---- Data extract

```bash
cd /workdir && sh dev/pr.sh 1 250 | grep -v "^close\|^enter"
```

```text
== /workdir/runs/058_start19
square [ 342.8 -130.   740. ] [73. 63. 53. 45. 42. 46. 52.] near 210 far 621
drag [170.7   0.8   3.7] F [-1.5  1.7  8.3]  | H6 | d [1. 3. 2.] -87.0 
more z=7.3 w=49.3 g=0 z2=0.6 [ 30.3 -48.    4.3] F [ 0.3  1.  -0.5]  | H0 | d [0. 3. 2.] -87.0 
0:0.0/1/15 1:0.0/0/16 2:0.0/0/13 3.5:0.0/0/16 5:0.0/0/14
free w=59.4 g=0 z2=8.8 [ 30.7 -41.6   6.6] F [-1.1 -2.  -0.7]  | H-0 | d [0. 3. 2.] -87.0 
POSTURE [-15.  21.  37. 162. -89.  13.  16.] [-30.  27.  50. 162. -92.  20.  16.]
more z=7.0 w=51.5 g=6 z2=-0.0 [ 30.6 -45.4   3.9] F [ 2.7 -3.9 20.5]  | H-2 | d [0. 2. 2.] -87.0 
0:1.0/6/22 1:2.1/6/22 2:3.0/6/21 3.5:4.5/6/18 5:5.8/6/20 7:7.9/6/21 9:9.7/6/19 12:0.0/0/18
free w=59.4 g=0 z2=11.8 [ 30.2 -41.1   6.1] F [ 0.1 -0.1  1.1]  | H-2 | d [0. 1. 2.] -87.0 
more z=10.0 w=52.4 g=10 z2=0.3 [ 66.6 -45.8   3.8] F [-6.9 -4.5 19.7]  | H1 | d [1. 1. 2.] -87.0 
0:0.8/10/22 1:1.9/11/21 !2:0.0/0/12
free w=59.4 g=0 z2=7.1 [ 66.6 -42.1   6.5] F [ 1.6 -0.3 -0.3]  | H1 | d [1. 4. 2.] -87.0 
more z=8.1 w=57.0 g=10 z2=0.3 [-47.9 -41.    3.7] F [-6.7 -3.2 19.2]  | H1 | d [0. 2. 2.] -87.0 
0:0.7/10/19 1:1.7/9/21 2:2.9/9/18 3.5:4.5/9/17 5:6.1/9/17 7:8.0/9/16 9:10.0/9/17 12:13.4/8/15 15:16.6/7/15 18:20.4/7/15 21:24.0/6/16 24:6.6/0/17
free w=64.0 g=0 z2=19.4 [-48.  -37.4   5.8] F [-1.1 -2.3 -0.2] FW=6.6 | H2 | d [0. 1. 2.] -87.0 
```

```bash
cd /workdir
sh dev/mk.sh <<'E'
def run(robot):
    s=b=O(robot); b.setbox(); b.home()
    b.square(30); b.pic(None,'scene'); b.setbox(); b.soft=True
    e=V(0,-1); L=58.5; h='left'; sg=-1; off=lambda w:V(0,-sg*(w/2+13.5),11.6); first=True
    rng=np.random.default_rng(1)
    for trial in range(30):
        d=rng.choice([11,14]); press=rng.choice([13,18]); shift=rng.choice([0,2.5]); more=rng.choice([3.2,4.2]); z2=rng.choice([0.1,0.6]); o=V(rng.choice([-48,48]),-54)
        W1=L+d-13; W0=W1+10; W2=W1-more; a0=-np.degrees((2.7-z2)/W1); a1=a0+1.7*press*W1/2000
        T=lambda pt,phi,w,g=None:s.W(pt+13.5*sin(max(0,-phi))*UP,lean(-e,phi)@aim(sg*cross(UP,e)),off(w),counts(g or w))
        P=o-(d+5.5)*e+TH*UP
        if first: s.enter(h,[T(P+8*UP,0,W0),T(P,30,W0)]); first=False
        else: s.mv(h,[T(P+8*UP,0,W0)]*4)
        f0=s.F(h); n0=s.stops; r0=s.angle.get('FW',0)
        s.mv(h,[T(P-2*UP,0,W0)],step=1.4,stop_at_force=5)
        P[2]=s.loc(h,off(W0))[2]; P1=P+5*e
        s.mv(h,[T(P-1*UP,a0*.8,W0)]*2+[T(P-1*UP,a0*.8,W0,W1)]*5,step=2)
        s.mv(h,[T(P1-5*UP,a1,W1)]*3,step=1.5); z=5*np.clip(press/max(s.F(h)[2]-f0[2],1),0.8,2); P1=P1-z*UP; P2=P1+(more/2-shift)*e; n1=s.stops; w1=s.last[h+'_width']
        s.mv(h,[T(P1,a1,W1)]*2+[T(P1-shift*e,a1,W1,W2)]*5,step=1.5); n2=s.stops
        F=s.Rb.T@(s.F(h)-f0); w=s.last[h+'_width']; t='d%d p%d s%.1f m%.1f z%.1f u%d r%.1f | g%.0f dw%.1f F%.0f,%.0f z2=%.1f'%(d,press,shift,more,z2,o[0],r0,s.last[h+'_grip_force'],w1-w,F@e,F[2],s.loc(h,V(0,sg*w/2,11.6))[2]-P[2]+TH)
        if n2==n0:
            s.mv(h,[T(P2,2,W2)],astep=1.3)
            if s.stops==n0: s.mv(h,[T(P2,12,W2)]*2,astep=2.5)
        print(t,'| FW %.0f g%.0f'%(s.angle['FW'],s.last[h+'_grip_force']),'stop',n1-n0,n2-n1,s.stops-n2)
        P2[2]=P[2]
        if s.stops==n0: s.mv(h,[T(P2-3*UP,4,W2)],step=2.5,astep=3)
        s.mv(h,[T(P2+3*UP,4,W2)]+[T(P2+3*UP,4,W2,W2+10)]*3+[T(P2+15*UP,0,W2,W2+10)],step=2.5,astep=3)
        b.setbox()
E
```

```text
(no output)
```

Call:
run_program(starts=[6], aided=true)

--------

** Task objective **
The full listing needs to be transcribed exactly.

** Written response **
```bash
cd /workdir && sh dev/pr.sh 1 250 | grep -v "^close\|^enter"
```

```text
== /workdir/runs/058_start19
square [ 342.8 -130.   740. ] [73. 63. 53. 45. 42. 46. 52.] near 210 far 621
drag [170.7   0.8   3.7] F [-1.5  1.7  8.3]  | H6 | d [1. 3. 2.] -87.0 
more z=7.3 w=49.3 g=0 z2=0.6 [ 30.3 -48.    4.3] F [ 0.3  1.  -0.5]  | H0 | d [0. 3. 2.] -87.0 
0:0.0/1/15 1:0.0/0/16 2:0.0/0/13 3.5:0.0/0/16 5:0.0/0/14
free w=59.4 g=0 z2=8.8 [ 30.7 -41.6   6.6] F [-1.1 -2.  -0.7]  | H-0 | d [0. 3. 2.] -87.0 
POSTURE [-15.  21.  37. 162. -89.  13.  16.] [-30.  27.  50. 162. -92.  20.  16.]
more z=7.0 w=51.5 g=6 z2=-0.0 [ 30.6 -45.4   3.9] F [ 2.7 -3.9 20.5]  | H-2 | d [0. 2. 2.] -87.0 
0:1.0/6/22 1:2.1/6/22 2:3.0/6/21 3.5:4.5/6/18 5:5.8/6/20 7:7.9/6/21 9:9.7/6/19 12:0.0/0/18
free w=59.4 g=0 z2=11.8 [ 30.2 -41.1   6.1] F [ 0.1 -0.1  1.1]  | H-2 | d [0. 1. 2.] -87.0 
more z=10.0 w=52.4 g=10 z2=0.3 [ 66.6 -45.8   3.8] F [-6.9 -4.5 19.7]  | H1 | d [1. 1. 2.] -87.0 
0:0.8/10/22 1:1.9/11/21 !2:0.0/0/12
free w=59.4 g=0 z2=7.1 [ 66.6 -42.1   6.5] F [ 1.6 -0.3 -0.3]  | H1 | d [1. 4. 2.] -87.0 
more z=8.1 w=57.0 g=10 z2=0.3 [-47.9 -41.    3.7] F [-6.7 -3.2 19.2]  | H1 | d [0. 2. 2.] -87.0 
0:0.7/10/19 1:1.7/9/21 2:2.9/9/18 3.5:4.5/9/17 5:6.1/9/17 7:8.0/9/16 9:10.0/9/17 12:13.4/8/15 15:16.6/7/15 18:20.4/7/15 21:24.0/6/16 24:6.6/0/17
free w=64.0 g=0 z2=19.4 [-48.  -37.4   5.8] F [-1.1 -2.3 -0.2] FW=6.6 | H2 | d [0. 1. 2.] -87.0 
```

```bash
cd /workdir
sh dev/mk.sh <<'E'
def run(robot):
    s=b=O(robot); b.setbox(); b.home()
    b.square(30); b.pic(None,'scene'); b.setbox(); b.soft=True
    e=V(0,-1); L=58.5; h='left'; sg=-1; off=lambda w:V(0,-sg*(w/2+13.5),11.6); first=True
    rng=np.random.default_rng(1)
    for trial in range(30):
        d=rng.choice([11,14]); press=rng.choice([13,18]); shift=rng.choice([0,2.5]); more=rng.choice([3.2,4.2]); z2=rng.choice([0.1,0.6]); o=V(rng.choice([-48,48]),-54)
        W1=L+d-13; W0=W1+10; W2=W1-more; a0=-np.degrees((2.7-z2)/W1); a1=a0+1.7*press*W1/2000
        T=lambda pt,phi,w,g=None:s.W(pt+13.5*sin(max(0,-phi))*UP,lean(-e,phi)@aim(sg*cross(UP,e)),off(w),counts(g or w))
        P=o-(d+5.5)*e+TH*UP
        if first: s.enter(h,[T(P+8*UP,0,W0),T(P,30,W0)]); first=False
        else: s.mv(h,[T(P+8*UP,0,W0)]*4)
        f0=s.F(h); n0=s.stops; r0=s.angle.get('FW',0)
        s.mv(h,[T(P-2*UP,0,W0)],step=1.4,stop_at_force=5)
        P[2]=s.loc(h,off(W0))[2]; P1=P+5*e
        s.mv(h,[T(P-1*UP,a0*.8,W0)]*2+[T(P-1*UP,a0*.8,W0,W1)]*5,step=2)
        s.mv(h,[T(P1-5*UP,a1,W1)]*3,step=1.5); z=5*np.clip(press/max(s.F(h)[2]-f0[2],1),0.8,2); P1=P1-z*UP; P2=P1+(more/2-shift)*e; n1=s.stops; w1=s.last[h+'_width']
        s.mv(h,[T(P1,a1,W1)]*2+[T(P1-shift*e,a1,W1,W2)]*5,step=1.5); n2=s.stops
        F=s.Rb.T@(s.F(h)-f0); w=s.last[h+'_width']; t='d%d p%d s%.1f m%.1f z%.1f u%d r%.1f | g%.0f dw%.1f F%.0f,%.0f z2=%.1f'%(d,press,shift,more,z2,o[0],r0,s.last[h+'_grip_force'],w1-w,F@e,F[2],s.loc(h,V(0,sg*w/2,11.6))[2]-P[2]+TH)
        if n2==n0:
            s.mv(h,[T(P2,2,W2)],astep=1.3)
            if s.stops==n0: s.mv(h,[T(P2,12,W2)]*2,astep=2.5)
        print(t,'| FW %.0f g%.0f'%(s.angle['FW'],s.last[h+'_grip_force']),'stop',n1-n0,n2-n1,s.stops-n2)
        P2[2]=P[2]
        if s.stops==n0: s.mv(h,[T(P2-3*UP,4,W2)],step=2.5,astep=3)
        s.mv(h,[T(P2+3*UP,4,W2)]+[T(P2+3*UP,4,W2,W2+10)]*3+[T(P2+15*UP,0,W2,W2+10)],step=2.5,astep=3)
        b.setbox()
E
```

```text
(no output)
```

Call:
run_program(starts=[6], aided=true)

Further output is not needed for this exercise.